И нас, хотя расстрелы не косили,
Но жили мы, поднять не смея глаз. —
Мы тоже дети страшных лет России,
Безвременье вливало водку в нас.8
* * *
Зимы 1950-х годов стояли суровее нынешних. Зимний город красовался своей белизной. При ровном климате и отсутствии оттепелей асфальт за зиму покрывался ровным, плотным, утоптанным слоем снега, который убирали редко, да и не везде. Мальчишки любили прокатиться на коньках или просто в валенках по уличному снегу, зацепившись длинным крюком за борт грузовика.
На центральных улицах снег все-таки изредка убирался дворниками. Сначала они скребли его небольшими стальными скребками, получались пластинки, как печенье из уплотнённого снега, а затем это сгребали широкими фанерными лопатами. Помню, как нашу дворничиху задавила машина на проезжей части улицы при такой уборке снега.
Холмистая Москва – не равнинный Петербург, поэтому на шины больших грузовых машин на зиму навешивали цепи.
Снег не убирают – трамбуют, укатывают
Трактора с надрывом и стонами.
Водилы знают – и с цепями на скатах 13
По нашим склонам ехать рискованно.1
Центральное отопление существует главным образом в многоэтажных, бывших доходных домах начала ХХ века. Большинство домов за Садовым кольцом, даже трёхэтажных кирпичных, все ещё отапливается печами, до войны чаще дровами, после войны углём. Печки – русские и голландки. В русских нередко и пищу готовят. Наша комнатная печь служит только для отопления, отделана крупным белым гладким кафелем. Наверху красуются бронзовые блестящие задвижка и заслонка. Самовар, стоит у печи на стальном подносе, разжигается бабушкой сапожком из плотной ткани. Его надевают на патрубок самовара, несколько раз сжимают и разжимают. Затем на самоваре укрепляют патрубок в виде буквы Г, и дым направляется в отверстие задвижки.
Благодаря печному отоплению в помещении повышенная влажность воздуха, поэтому между рамами обычно ставят баночку с солью, гигроскопичность которой препятствует появлению инея на стёклах. Но соль, становясь влажной, теряет своё назначение, и с уличных стёкол начинает течь вода. Для предотвращения луж на подоконники кладут старый чулок, по которому вода стекает в банку на полу.
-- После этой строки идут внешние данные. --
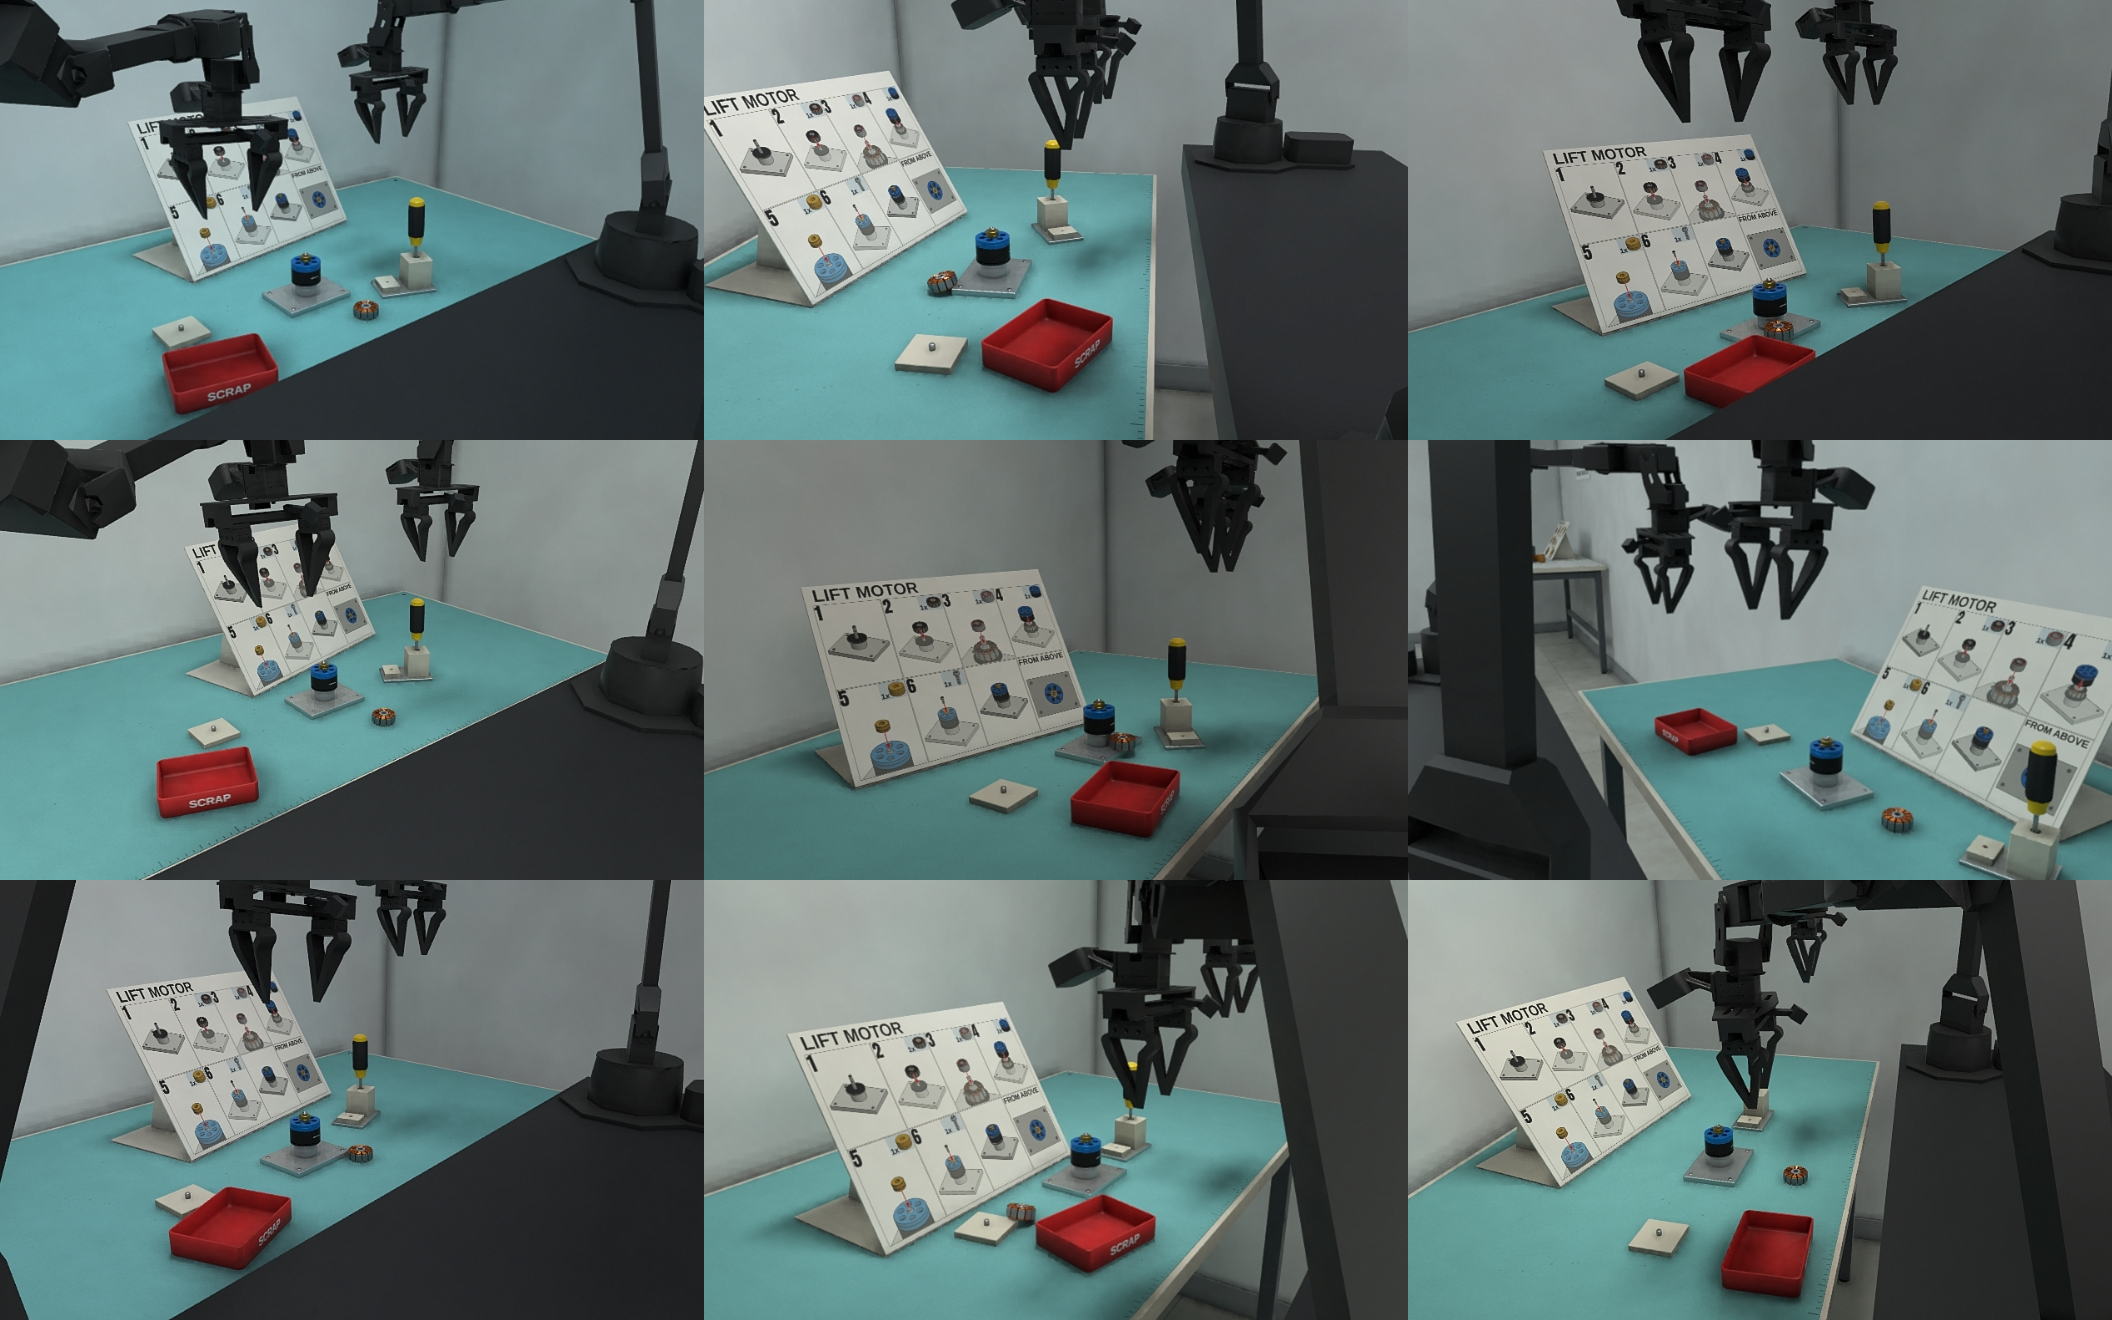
Нередко в морозы стена, граничащая с улицей, покрывалась инеем, тогда к ней прикладывали продукты, используя как холодильник. Дрова в войну выдавались, как и продукты по карточкам, но этой нормы крайне не хватало. Ездили в окраинные леса. От трамвайного круга пешком до леса. Там собирали ветки, а по железнодорожным шпалам – упавший с вагонов уголь. Всё это перевозили в мешках на детских санках.
Во дворах каждой семье принадлежал сарай с дровами или углём, разным скарбом и даже хламом, ведь отношение к вещам «ну не выбрасывать же, а вдруг пригодится» в то время было не такое, как сейчас. Размеры сарая – мизерные. Входная дверь нередко болталась на ржавых петлях. Каждый хозяин, как хотел, надстраивал и приспосабливал для своих нужд свой сарай. Сараи существовали с незапамятных времён, там, если повезёт, вдруг попадалась какая-нибудь антикварная вещица, залежавшаяся с дореволюционных времён.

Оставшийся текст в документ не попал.